Такое ощущение, будто трагичность ее бытия стала явной для всех, особенно кольца подчеркивали это…

Она жила в комнате на втором этаже, украшенной белым мраморным камином и служившей некогда дневной гостиной. Это была лучшая комната второго этажа, и дядя Вильгельм хотел, чтобы именно она досталась ей. Она стояла на балконе, а медсестра — у нее не хватило сил расстаться с ней — прибирала в комнате.

Она хотела войти в комнату. Но снова, снова это причудливое состояние: то, что она двигалась, то, что она вошла через дверь и вышла, рисовалось ей как нечто такое, чему она не находила слов: нелепость? Стало больно, боль расползалась по всему телу, снова ощущение беспомощности, безотрадности — нет у нее цели, ради которой стоило бы жить. Пока она спокойно стояла на балконе и наблюдала, погрузившись в свои мысли, боль была, но как бы не проявляла себя активно. Но теперь она повернулась, двигалась, тем самым она как бы приветствовала наступление дня, признавала его бытие, как бы шла на уступки всему тому, к чему питала неприятие — итак, настоящая бессмысленность. Явное противоречие! С одной стороны, состояние безграничного несчастья, когда не в силах дожить один день до конца, а с другой стороны, захотелось войти в комнату, потому что снаружи похолодало. Противоречивость отозвалась болью.

Раньше она почитала за счастье, если ей удавалось объяснить себе свою боль, отыскать ее причину. Работа ума оказывала положительное воздействие — но не теперь.

Доктор Врангель пришел сегодня, так что было чем заняться… Доктор Врангель, ах, ах! Когда она возвратилась домой, ее осматривал давний друг семьи, домашний врач профессор Блох. Потом он уехал и рекомендовал этого Врангеля, сына городского лекаря, в роду у них почти все были врачами. Она наблюдала за ним и думала, не это ли потомственное общение со смертью превратило его в такого человека. Впрочем, он был настолько красив, что любая женщина почитала бы за счастье лишь находиться вблизи него. Высокий, широкоплечий, но худощавый. Походка легкая, по лестнице он не шел, а будто взлетал, как двадцатилетний, в свои сорок пять. Он был лыжником. Лицо у него было худое и суровое, можно подумать, что он был командиром эскадрона. Но вокруг рта было нечто скорбное, часто он выглядел безутешным, этот рот.

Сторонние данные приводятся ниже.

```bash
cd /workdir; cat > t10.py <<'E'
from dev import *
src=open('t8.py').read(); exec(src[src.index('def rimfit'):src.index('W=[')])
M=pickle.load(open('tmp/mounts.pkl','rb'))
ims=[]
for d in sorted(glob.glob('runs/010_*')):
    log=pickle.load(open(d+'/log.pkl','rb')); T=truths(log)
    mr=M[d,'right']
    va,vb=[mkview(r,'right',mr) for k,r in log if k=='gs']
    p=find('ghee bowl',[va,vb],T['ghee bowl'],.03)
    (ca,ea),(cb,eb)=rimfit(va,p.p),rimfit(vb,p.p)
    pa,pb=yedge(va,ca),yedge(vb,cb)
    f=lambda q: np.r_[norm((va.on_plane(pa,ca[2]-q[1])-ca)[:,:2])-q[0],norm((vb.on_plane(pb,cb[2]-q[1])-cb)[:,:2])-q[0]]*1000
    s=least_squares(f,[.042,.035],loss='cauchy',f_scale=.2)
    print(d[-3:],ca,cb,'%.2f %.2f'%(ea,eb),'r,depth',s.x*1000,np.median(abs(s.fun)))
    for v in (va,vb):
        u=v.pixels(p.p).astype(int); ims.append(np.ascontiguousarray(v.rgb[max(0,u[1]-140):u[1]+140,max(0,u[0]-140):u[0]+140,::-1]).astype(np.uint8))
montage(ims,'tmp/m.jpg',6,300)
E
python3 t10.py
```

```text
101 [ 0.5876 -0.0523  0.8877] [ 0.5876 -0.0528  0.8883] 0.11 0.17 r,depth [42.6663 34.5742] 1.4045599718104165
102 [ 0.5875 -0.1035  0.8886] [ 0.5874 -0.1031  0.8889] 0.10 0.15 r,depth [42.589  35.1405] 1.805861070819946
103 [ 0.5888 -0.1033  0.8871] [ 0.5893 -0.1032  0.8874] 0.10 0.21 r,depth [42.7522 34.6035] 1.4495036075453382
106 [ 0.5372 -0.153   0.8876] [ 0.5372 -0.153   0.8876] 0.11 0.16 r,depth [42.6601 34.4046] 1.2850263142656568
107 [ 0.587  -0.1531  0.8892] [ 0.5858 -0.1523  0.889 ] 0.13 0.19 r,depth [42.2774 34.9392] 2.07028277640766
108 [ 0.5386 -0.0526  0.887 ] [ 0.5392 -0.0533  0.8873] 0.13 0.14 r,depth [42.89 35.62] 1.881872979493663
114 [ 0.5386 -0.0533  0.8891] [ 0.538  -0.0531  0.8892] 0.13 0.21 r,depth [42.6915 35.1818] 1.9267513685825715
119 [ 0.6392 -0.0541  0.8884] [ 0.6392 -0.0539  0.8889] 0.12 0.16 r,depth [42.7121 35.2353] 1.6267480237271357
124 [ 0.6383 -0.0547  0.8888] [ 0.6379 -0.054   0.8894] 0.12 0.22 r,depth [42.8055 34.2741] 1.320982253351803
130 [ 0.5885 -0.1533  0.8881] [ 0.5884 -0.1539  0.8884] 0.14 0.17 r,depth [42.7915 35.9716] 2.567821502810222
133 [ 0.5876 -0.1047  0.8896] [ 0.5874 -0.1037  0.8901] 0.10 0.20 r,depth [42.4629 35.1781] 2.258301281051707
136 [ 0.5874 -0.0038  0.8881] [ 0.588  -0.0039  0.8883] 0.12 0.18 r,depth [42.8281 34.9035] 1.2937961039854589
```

Нынешним летом она неожиданно сделала для себя обрадовавшее ее открытие, что она влюблена в доктора Врангеля. О настоящем глубоком чувстве не могло быть и речи — нечто вроде легкой влюбленности, которую она, впрочем, уже однажды пережила, которая приятно будоражит ум и приносит временное чувственное удовольствие. Ее возлюбленный должен быть желанным и одновременно мучительным. Она любила его одежду с иголочки, его галстук. Его альбом для рисования, его карандаш. Он однажды забыл его, оставил на столе, и она любила смотреть, просто смотреть на него.

Но потом пришло разочарование, возвращение домой стало разочарованием. Затем наступил кризис, и влюбленность не пережила его. Если бы чувство влюбленности не исчезло, тогда доктор Врангель вполне мог бы возместить утраченное, но, по ее мнению, он не был способен. И все равно — было нечто такое решительно мужское в нем, что пленило ее. Но она уговаривала себя: он недостаточно глубок, чтобы следовать требованию ее ума. Естественно, он не без таланта, но талант невелик, к тому же задавлен ежедневной работой практикующего врача. В общем и целом, он просто не пара ей. Все это она говорила сама себе: приятно, когда он приходил, да и только.

И влюбиться теперь всерьез в него, нет, это не устраивало ее. Но от нее не укрылось, что он проявляет к ней интерес, значит, основа для возникновения отношений существовала. Он был когда-то женат, но развелся. Постепенно, слово за слово, она выяснила, что ему пришлось вытерпеть, и немало. Да, из-за развода ему даже пришлось на время покинуть город. На несколько лет. Он возвратился в город после смерти отца, чтобы перенять его практику.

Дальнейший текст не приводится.